Правда, впоследствии Наполеон старался загладить всю свою вину и несправедливость по отношению к ней тем, что давал о ней самые лучшие отзывы. «Прусская королева, – значится в «Mémorial de Sainte-Hélène», – обладала многими достоинствами, она была очень умна… Она была остроумна, и ее манеры отличались необыкновенной приятностью; ее кокетство также не лишено было очарования». Также и доктору О\'Меара пленный император сказал однажды, когда речь зашла о Луизе: «Я относился к ней с большим уважением, и если бы король позвал ее тотчас же после Тильзита, то он добился бы лучших условий. Она были изящна, умна и прекрасно образованна».
Но все это было слишком поздним утешением для поруганной королевы, потому что она уже не могла знать об этом. Во всяком случае, в Мемеле ей никогда не могло прийти в голову, что он когда-нибудь встанет на ее сторону. Его ненависти к ней, казалось, не будет конца. И все же после битвы при Фридланде, которая 14 июня 1807 года решила участь Пруссии, она надеялась по крайней мере на то, что мир будет заключен на приемлемых условиях, так как 24 июня она писала своему мужу:
«Может быть, Наполеону тоже нужен мир, и поэтому он заключит его «по справедливости», хотя, впрочем, это слово неприложимо к нему.
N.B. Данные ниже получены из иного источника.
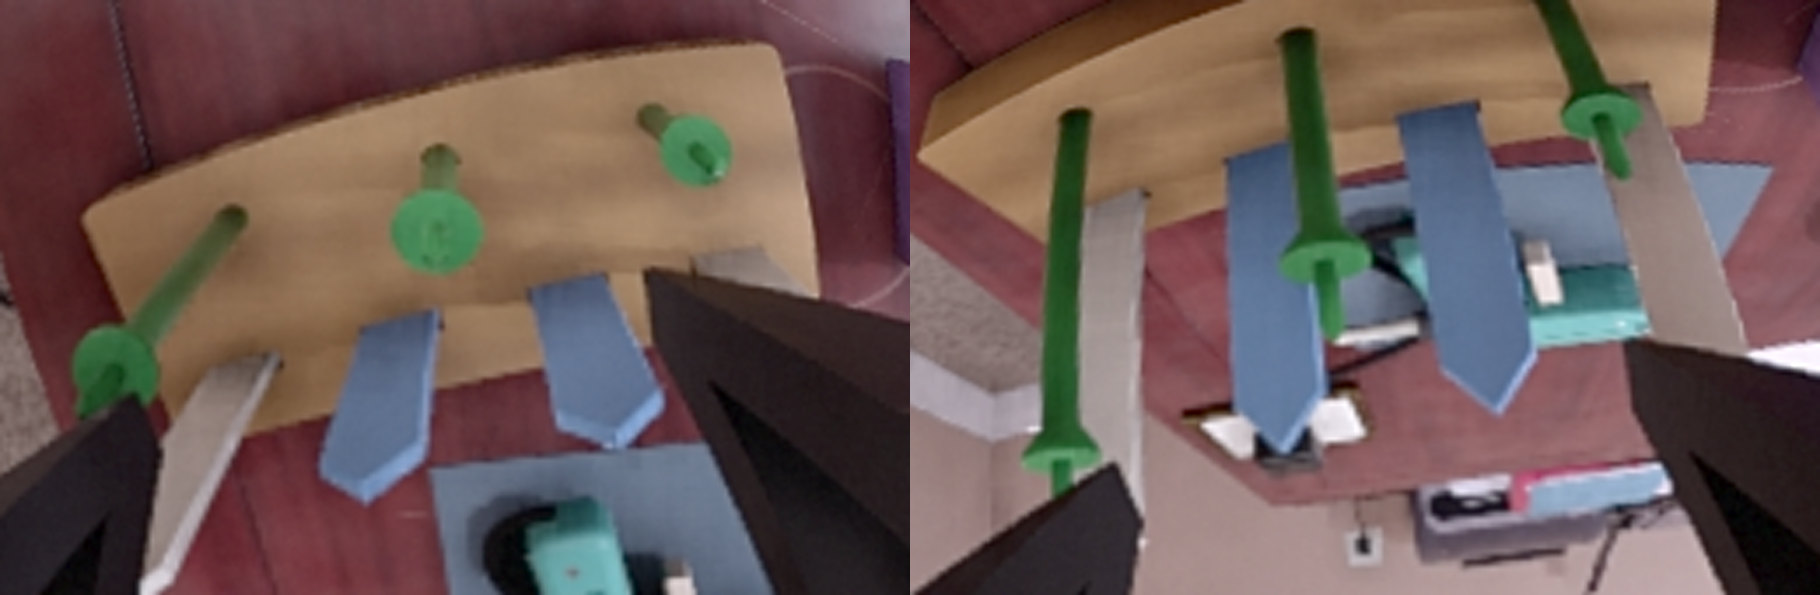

Этот человек не знает справедливости, но, может быть, по настроению он может сделать то, чего от него не ожидают».
Фридрих-Вильгельм написал ей, что предполагается свидание между ним, Наполеоном и Александром. Это известие страшно потрясло ее и повергло в самое мрачное отчаяние. Она отвечала королю в вышеуказанном письме: «Если вы вынуждены видеть, может быть, и «дьявола» вместе с императором (Александром), то здесь такого мнения, что это может повести к хорошим результатам. Сознаюсь, однако, я лично того мнения, что чем больше будут льстить его тщеславию, тем большие требования он будет предъявлять».